2. Therefore if CCHIt refuses to purchase a business license from the City of Chicago immediately, on behalf of the tax payers, the writer is demanding CCHIT get out of town , out of Chicago, our good city. We don't want you here.

The write also states that if CCHIT operates the way it has to cheat the City of Chicago on advice from its parent organization, HIMSS.org, it too should pack its bags and get the h*** out of Chicago.

2. Considering the fact that CCHIT operated in bad faith without a business license and without a certificate of good standing from the State of Illinois it is highly unlikely that CCHIT can substantiate any claim to issuing valid certifications in exchange for money they have taken from vendors.


Calvin Jablonski

Anonymous said...

On another note down the same line, it has been an interesting journey for myself both looking to hire, and looking for a new job.
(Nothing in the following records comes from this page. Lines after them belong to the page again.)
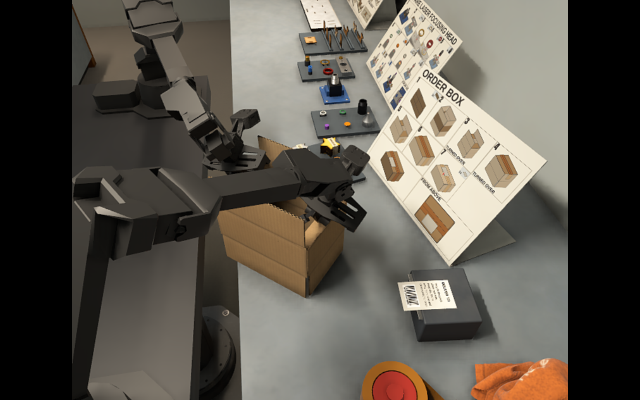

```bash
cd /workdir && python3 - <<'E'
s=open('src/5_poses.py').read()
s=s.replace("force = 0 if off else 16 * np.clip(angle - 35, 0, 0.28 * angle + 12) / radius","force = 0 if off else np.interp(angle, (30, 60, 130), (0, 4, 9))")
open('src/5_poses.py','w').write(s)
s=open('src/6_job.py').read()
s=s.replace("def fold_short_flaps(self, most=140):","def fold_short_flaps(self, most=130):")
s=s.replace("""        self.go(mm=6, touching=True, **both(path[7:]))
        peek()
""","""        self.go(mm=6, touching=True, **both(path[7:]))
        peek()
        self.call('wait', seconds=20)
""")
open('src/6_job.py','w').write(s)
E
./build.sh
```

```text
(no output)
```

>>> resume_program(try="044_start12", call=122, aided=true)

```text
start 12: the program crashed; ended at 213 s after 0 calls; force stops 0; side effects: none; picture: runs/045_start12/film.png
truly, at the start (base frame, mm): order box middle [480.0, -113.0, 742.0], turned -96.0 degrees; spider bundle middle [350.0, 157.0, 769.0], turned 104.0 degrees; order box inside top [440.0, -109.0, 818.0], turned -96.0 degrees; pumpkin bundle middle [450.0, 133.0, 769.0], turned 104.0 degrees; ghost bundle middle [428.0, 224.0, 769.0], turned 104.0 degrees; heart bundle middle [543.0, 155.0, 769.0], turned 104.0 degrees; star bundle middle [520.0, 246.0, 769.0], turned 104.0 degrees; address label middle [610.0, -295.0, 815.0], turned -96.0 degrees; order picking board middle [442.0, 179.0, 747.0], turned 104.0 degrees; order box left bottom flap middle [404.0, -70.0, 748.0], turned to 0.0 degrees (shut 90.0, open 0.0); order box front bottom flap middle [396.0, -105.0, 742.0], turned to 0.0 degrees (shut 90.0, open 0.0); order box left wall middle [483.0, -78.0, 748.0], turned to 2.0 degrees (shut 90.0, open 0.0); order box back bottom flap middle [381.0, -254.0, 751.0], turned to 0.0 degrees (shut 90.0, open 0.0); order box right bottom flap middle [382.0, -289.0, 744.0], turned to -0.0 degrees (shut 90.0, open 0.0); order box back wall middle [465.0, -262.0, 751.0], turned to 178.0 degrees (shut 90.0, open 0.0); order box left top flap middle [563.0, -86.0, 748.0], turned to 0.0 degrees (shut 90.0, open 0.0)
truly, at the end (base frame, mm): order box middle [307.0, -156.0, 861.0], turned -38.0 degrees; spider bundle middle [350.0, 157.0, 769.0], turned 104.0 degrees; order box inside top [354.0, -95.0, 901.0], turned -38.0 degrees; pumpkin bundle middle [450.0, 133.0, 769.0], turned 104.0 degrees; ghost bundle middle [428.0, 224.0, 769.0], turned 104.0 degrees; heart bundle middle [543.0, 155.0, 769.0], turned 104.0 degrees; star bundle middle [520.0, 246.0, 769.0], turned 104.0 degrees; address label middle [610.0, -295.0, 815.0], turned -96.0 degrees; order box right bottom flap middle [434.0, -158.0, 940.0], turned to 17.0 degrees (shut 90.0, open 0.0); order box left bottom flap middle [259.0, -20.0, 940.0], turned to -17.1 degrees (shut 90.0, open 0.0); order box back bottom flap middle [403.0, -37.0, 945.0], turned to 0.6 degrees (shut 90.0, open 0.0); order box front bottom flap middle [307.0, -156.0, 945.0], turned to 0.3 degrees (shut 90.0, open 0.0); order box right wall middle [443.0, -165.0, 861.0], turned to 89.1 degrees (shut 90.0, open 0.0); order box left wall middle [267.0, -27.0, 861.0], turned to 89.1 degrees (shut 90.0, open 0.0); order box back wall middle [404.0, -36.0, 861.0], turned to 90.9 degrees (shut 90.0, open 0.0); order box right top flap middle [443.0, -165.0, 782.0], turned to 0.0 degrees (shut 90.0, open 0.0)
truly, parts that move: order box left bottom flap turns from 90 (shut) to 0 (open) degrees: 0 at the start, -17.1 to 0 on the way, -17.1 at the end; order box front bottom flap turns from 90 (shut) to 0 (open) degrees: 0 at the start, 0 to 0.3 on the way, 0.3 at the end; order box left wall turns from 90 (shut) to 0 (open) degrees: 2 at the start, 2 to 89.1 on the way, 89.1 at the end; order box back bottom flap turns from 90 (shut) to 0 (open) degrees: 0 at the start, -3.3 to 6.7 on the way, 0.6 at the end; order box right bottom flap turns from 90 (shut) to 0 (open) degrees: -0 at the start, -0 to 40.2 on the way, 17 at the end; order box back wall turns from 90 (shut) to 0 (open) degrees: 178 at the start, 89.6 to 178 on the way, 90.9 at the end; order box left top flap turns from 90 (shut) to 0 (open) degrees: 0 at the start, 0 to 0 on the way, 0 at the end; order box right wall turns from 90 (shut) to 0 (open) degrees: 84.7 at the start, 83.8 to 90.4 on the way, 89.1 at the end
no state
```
Some of these requirements that are out there are ridiculous. Some of the requirements I see are.

1. Bachelors degree
2. Experience translating data
3. 2+ years in healthcare (no mention of what capacity)

which is interesting when I look back on my own short career, 2+ years? That's not enough that's dangerous, some places don't even require 2+ years in health care, just 2+ years doing analysis of anything!

We've also hired along those guidelines and its cause us many headaches, many fixes and many bad situations (let your imagination go wild here).

The reason for all of this? Those who say what the minimum requirements are often have to battle to bet the budget to hire people who do fit. Then after awhile it becomes a battle of we just need people who cares how much they know or how *competent* they are. Bodies are what we need.

It seems to have been a battle of qualified vs budget or 'just need someone' vs nothing. Its a shame that there are these trade-offs.

InformaticsMD said...

Then after awhile it becomes a battle of we just need people who cares how much they know or how *competent* they are. Bodies are what we need.

There are numerous posts on HC Renewal about the absurdities of HIT hiring and exclusion of the most experienced specialists.

The work of Professor Norm Matloff at UC Davis on the IT industry "hiring cheap" is worth reviewing. I may do a piece on it here.

InformaticsMD said...

Calvin Jablonski writes:

The writer believes Mayor Daley of Chicago is authorized by the tax payers of the City of Chicago to collect licensure fees and that the self proclaimed non-profit status CCHIT brandishes does not relieve itself of this obligation.

I know my dad's business in Philadelphia was required to so do.